The deputy sheriff of Scott County promptly notified plaintiff’s counsel in the action that defendant had moved to California and the original notice could not be served on him personally within Scott County. Defendant’s moving to California had no connection with the claim plaintiff asserted against him. Defendant’s address was well known to persons residing near his former home in Scott County, to a bank there and the Davenport post office where he filed a change-of-address card.

Apparently nothing further was done to obtain service on defendant until about September 15, 1961, when plaintiff filed a copy of an original notice with the Iowa Commissioner of Public Safety and mailed notification thereof, with copy of the original notice attached, to defendant at his California address. This was pursuant to Code sections 321.498-321.502, providing for notice on a nonresident motorist. This was done three years and five months after plaintiff’s cause of action accrued. (Manner of service on a nonresident motorist is explained in Esterdahl v. Wilson, 252 Iowa 1199, 110 N.W.2d 241.)

It is clear the action was not commenced within the two years allowed by Code section 614.1, subsection 3, unless, as plaintiff contends, delivery of the first notice to the sheriff tolled the statute by virtue of rule 49, R. C. P. This rule provides: “Tolling limitations. For the purpose of determining whether an action has been commenced within the time allowed by statutes for limitation of actions, * * * the delivery of the original notice to the sheriff of the proper county with the intent that it be served immediately (which intent shall be presumed unless the contrary appears) shall also 'be deemed a commencement of the action.”

Before this rule was amended in 1951 it provided for delivery of the notice “to the sheriff of the county in which the action is brought” rather than, as now, “to the sheriff of the proper county.”

Concededly the notice was delivered to the sheriff of Scott County for service upon defendant within this state.
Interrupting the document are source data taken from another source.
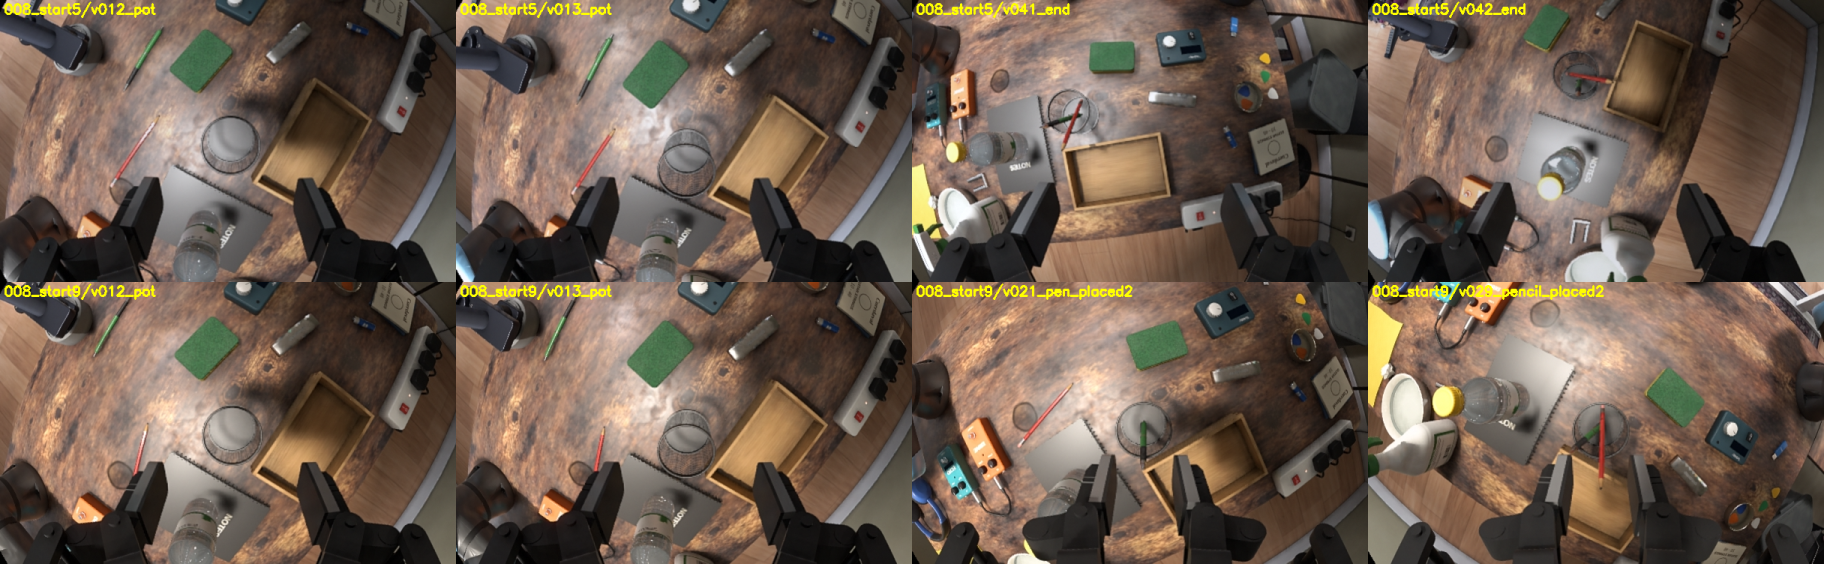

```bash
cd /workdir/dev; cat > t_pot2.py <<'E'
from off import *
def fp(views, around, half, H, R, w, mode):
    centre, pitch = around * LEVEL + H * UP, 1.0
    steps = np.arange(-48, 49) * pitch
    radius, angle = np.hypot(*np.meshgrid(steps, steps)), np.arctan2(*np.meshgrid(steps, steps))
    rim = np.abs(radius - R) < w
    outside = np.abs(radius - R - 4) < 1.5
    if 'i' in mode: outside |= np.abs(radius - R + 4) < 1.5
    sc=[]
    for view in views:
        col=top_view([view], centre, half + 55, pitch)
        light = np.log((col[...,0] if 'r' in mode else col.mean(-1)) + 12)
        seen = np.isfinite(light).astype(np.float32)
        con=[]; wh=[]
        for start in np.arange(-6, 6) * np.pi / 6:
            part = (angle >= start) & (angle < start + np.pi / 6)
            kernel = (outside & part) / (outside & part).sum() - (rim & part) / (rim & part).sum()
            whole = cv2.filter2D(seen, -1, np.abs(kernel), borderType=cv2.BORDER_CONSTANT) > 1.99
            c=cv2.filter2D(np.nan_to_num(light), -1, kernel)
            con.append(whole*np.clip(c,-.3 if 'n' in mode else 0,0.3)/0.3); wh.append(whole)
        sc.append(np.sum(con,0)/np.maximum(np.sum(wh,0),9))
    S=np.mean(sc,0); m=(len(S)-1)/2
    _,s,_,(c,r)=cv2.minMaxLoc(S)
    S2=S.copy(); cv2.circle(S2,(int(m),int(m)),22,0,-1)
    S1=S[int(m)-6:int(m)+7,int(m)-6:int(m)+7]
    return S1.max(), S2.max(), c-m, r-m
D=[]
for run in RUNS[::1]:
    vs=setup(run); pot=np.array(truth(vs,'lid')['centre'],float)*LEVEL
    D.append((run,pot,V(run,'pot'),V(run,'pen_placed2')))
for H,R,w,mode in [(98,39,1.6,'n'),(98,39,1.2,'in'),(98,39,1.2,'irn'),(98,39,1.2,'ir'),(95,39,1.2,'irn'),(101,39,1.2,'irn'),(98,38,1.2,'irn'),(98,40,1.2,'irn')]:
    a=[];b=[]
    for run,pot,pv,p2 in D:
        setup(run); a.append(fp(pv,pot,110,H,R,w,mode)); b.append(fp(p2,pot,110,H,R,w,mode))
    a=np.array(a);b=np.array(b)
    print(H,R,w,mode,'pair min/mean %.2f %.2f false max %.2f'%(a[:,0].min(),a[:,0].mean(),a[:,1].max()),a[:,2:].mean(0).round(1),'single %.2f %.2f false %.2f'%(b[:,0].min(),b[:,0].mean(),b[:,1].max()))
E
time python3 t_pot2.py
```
The notice was in proper form for service upon a defendant found here. Evidently no attempt was made to serve defendant in any other manner until September 1961. We think the sheriff of Scott County or any other county in this state was not, under the circumstances here, “the sheriff of the proper county”, within the meaning of- rule 49, for the purpose of serving in this state a resident of California. Nor was the notice delivered to the sheriff of the proper county to be served upon defendant. Rule 49 does not provide the action shall be deemed commenced upon delivery of the notice to the sheriff of a county assumed to be the proper one when defendant is a resident of a distant state, especially where, as here, his address is well known in the Iowa neighborhood where he formerly resided and plaintiff’s counsel is promptly advised of the nonresidence.

It is true that if defendant returned to Iowa he could have been properly served here with a valid original notice. However, there is nothing to indicate he had any thought of returning or that plaintiff or his counsel had any reason to believe he would return. If it may be said the notice was delivered to the sheriff with intent that it be served immediately, such intent could not reasonably have existed after advice was received from the sheriff’s ■ office that defendant had moved to California and could not be served here.

Burkhardt v. Bates, D. C. Iowa, 191 F. Supp. 149 (Judge Graven), is somewhat in point. It holds the two-year Iowa statute of limitations was not tolled by virtue of our rule 49 by delivery of summons (the counterpart of our original notice) to a United States marshal in Iowa for service on defendants who resided in Minnesota.

'The effect of plaintiff’s position is that the two-year statute of limitations was tolled throughout the period of nearly two and one-half years between delivery of the notice to the sheriff and service of the later notice on defendant as a nonresident motorist. As stated, nothing seems to have been done to serve defendant as such nonresident until the end of this period. It is clear he could have been served in this manner anytime after he moved to California (Code section 321.498, subsection 4). See Davis v. Jones, 247 Iowa 1031, 78 N.W.2d 6. No explanation is offered for the delay of nearly two and one-half years after the sheriff’s office advised plaintiff’s counsel of defendant’s residence in California before service was obtained. We are unwilling to approve plaintiff’s position.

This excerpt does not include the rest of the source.